At this point someone who could have saved me from my folly pointed out that supplier names had to be editable. I protested that the names don’t change, but Amalgamated Widgets did, in fact, become Universal Widgets. This is an issue because Amalgamated not Universal raised the invoices in the filing cabinet so matching them to invoices in the system requires preserving the name as it was when the invoice was generated. “See, I was right name should be stored” – actually, this exception doesn’t show I was right at all, but on I went. On the other hand, all of Amalgamated’s products belong to Universal now. Changing names means doing a cascaded update (update any product with the old company name to the new name when a name changes) the real case has more than just products. If you’re filling in the metaphor you’ve guessed I’d reached the point of figuring out how to swallow a bird. Worse, I could see another problem looming (anyone for Cat ?): changes to products had to be exported to another system, and the list of changes had their own table requiring cascaded updates from the cascaded updates.

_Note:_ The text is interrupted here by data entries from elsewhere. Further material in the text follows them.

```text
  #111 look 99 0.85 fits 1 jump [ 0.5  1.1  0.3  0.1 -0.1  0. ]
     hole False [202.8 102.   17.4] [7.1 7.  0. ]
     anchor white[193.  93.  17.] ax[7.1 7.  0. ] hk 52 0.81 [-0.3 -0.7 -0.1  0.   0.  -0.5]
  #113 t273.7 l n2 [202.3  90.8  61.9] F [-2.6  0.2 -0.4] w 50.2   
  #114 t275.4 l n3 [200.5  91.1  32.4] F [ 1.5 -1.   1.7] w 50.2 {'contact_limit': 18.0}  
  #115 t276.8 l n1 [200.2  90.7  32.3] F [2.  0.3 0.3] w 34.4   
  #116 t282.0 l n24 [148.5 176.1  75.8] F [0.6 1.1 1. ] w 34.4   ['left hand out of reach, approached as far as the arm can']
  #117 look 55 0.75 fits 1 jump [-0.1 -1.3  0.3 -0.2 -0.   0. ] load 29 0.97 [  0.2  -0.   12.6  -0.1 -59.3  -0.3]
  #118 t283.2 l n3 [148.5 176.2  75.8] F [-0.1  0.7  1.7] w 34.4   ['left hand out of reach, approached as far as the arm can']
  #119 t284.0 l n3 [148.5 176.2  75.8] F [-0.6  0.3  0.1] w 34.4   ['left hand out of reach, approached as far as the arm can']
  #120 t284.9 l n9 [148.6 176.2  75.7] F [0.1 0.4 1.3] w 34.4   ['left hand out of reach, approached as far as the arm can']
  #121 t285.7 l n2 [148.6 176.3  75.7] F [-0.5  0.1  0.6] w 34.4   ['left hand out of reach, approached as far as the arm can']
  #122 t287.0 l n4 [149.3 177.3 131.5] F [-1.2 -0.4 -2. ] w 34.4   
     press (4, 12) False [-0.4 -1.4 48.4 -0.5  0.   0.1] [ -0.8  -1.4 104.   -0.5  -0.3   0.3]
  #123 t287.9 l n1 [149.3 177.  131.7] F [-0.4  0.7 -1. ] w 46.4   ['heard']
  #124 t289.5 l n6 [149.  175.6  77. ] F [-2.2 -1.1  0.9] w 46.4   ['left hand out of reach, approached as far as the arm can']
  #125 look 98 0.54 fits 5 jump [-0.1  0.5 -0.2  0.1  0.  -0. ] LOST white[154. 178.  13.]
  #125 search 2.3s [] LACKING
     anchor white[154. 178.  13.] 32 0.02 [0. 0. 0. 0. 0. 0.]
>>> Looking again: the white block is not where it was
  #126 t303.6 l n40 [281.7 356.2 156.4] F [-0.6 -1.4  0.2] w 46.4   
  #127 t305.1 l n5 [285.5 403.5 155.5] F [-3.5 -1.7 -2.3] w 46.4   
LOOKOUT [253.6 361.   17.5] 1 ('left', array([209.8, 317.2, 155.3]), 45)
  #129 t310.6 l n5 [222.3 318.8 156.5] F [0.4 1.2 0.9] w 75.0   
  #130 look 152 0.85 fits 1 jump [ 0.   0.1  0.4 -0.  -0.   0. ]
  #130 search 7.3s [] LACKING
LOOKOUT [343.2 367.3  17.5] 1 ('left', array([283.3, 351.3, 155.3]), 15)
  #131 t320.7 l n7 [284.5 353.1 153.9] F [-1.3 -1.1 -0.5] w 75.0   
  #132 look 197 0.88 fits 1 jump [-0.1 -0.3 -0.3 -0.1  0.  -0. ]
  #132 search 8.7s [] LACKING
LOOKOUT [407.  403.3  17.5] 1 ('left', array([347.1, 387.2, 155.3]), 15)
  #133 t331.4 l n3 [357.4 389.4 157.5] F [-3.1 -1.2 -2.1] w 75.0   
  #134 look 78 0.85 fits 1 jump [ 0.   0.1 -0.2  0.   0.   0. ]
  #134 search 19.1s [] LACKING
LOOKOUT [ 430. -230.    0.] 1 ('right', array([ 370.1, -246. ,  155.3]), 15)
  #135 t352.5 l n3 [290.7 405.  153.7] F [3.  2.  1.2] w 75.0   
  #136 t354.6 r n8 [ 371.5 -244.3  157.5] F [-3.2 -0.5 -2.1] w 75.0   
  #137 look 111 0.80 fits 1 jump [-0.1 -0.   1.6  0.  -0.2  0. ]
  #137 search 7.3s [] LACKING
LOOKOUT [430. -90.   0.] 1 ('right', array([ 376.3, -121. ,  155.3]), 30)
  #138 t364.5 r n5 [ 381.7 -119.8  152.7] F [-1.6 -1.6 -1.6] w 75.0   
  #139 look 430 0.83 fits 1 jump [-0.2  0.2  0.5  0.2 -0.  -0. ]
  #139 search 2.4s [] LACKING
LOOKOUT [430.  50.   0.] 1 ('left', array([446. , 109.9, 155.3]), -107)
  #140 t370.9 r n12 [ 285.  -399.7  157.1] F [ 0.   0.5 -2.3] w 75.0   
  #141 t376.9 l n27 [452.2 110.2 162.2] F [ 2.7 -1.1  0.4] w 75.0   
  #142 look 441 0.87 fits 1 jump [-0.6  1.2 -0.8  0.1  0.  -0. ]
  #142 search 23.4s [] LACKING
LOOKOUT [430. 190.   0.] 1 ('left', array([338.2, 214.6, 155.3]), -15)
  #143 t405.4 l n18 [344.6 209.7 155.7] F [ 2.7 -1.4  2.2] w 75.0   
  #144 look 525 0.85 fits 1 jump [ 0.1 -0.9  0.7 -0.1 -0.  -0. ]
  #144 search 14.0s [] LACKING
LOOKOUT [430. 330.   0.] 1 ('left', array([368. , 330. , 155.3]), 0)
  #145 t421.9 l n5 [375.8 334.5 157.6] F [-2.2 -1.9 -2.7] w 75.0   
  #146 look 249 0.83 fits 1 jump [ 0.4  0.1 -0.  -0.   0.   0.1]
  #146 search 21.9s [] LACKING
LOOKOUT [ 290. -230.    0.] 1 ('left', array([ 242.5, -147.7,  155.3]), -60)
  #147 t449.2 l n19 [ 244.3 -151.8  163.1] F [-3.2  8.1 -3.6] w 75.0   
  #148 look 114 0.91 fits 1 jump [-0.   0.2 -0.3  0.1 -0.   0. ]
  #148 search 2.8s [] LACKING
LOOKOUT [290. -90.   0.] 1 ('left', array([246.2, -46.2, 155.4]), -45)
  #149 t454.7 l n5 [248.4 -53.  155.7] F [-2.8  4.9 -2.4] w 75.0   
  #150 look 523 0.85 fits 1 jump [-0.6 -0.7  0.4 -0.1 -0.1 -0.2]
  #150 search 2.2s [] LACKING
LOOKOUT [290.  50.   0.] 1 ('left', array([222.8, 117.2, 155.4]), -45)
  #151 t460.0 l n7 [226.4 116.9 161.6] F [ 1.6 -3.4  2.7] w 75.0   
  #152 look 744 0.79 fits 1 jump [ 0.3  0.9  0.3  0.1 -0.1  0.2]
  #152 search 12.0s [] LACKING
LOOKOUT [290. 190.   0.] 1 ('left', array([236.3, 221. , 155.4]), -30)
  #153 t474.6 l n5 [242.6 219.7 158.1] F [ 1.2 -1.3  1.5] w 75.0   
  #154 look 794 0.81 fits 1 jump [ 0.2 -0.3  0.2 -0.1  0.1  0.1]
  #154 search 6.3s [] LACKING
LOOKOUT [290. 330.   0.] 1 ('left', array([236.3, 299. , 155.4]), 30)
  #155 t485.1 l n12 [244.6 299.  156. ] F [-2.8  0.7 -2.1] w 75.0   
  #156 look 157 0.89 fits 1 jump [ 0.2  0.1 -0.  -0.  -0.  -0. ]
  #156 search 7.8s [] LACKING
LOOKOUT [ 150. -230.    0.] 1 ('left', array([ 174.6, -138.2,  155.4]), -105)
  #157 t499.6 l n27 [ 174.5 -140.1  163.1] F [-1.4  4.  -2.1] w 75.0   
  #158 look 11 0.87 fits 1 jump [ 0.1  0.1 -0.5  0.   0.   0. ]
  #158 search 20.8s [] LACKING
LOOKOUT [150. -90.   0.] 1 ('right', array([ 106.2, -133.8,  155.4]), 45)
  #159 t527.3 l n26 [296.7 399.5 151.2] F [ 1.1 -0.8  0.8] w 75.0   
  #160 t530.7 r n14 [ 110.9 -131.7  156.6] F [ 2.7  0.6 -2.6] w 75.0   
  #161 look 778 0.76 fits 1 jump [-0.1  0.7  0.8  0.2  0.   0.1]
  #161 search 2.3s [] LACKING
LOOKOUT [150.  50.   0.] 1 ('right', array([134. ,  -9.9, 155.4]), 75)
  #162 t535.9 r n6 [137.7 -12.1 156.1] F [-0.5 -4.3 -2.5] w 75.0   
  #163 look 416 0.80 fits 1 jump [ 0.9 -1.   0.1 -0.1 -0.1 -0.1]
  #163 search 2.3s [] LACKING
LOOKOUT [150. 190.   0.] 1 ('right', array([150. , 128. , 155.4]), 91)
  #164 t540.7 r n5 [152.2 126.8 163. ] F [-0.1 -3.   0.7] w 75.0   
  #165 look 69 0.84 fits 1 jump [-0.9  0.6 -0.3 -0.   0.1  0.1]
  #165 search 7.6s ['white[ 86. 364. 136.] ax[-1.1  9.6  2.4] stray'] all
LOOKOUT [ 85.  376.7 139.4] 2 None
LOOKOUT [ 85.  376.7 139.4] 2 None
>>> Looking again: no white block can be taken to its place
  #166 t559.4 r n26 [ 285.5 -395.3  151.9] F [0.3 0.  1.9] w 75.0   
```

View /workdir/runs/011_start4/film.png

One of the great quotes in Macbeth says “I am in blood stepped in so far that should I wade no more, Returning were as tedious as go o’er.” he knows what he’s doing is wrong, but it is as hard to go back (and do right) as it is to go on. But that is not the case - the solution is not to swallow another couple more spiders and a fly, the solution is to swallow a bird, then a cat and so on. The dilemma is that the effort for each additional work-round is smaller than the effort to go back fix the initial problem and unpick all the work-rounds to date. The easy solution is to choose the course which needs the least effort now. The sum of effort required for future work-rounds is greater, but we can discount effort that isn’t needed now. Only in a non-punishing situation can we tell people that progress must be halted for a time to fix a problem which has, so far, been mitigated. Persuading people that such a problem needs to be fixed at all isn’t trivial, I heard this quote in a Radio programme a while back

“Each uneventful day that passes reinforces a steadily growing false sense of confidence that everything is alright: that I, we, my group must be OK because the way we did things today resulted in no adverse consequences.”

(The quote’s author, Scott Snook, was writing about normalization of deviance, that’s how Nasa came to lose a Space Shuttle, and in the case he was talking about, how the military built up to a “friendly fire” disaster.)
The problem that spawned this post was being fixed at the time of writing, but in how many organisations is it a career limiting move to tell people that something which has had no adverse consequences to date must be fixed?